The unnamed narrator is a man without a country, wandering through Europe studying architecture. In a railway station, he makes an acquaintance with a man who introduces himself as Austerlitz.

Sebald does away with plot, characterization, dialogue, and events leading to other events. What we get is the unmediated expression of a pure and seemingly disembodied voice.
Austerlitz is on a quest to find out who show more he is. What he recounts to the narrator is a reconstructive odyssey in search of himself. The two men encounter each other, seemingly by coincidence, again and again in their respective travels, always discussing architecture and history, but sharing nothing of their personal lives until 1996 when their conversation finally turns to Austerlitz’s life history.

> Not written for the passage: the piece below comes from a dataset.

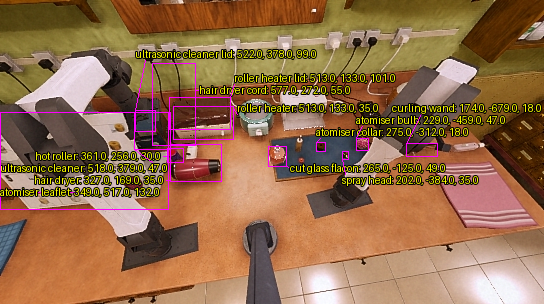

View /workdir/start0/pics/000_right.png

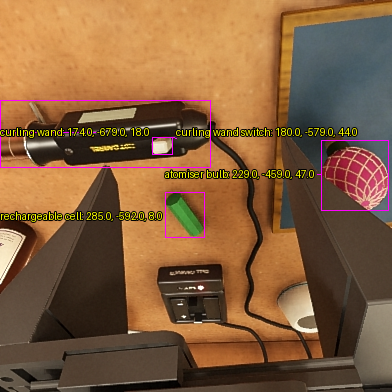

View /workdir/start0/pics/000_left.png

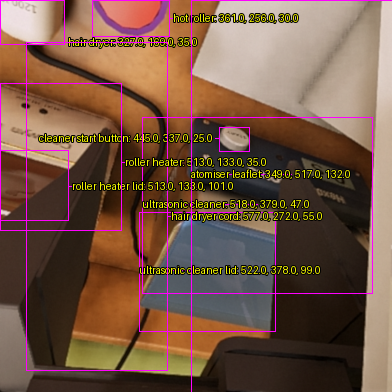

The incredible power of this book is how Sebald tells the story and layers the subtext to a point that it requires re-reading with intense attention to every detail. Sebald combats the erasure of history on the collective level as well as the individual. What the Nazis take from Austerlitz is not his life or property but his essential personhood. The traumatic effects of separation are not felt by Austerlitz until the distractions of study and career are cleared away, exposing the emptiness of his disconnected, dislocated existence.

The photographs, unannotated throughout, are part of what makes this novel so powerful and haunting, perhaps because photographs are so evocative and unaffected by the passage of time—except for the fading. The photos give us the impression of a memoir, but some of them have no connection to the prose, yet we, as the reader, are always looking for the pattern. The Nocturama and its accompanying photos of the monkey, the owl, Wittgenstein, and another man set the tone for the conceit of fake realities, which include the false reality of Austerlitz’s own childhood, the horrific distortion of reality by the Nazis, and the false universe of the Holocaust. Sebald says, “This recourse to peripherality (the photographs) arises partly as a narrative strategy to cope with the inherent unrepresentability of that which occurred in the Nazi concentration camps.”

Central to understanding this novel is the reader's understanding that Sebald is German but not Jewish. He is the narrator; he is not Austerlitz. He writes as he does to cope with the “conspiracy of silence” that surrounded him growing up in Germany. His father worked in the Nazi machine. Sebald’s conviction: “This is not so much a way of understanding the Holocaust, so much as it is a way of making us think about how we can’t understand the Holocaust.” This book is a combination of memoir, fiction, travelogue, history, and biography.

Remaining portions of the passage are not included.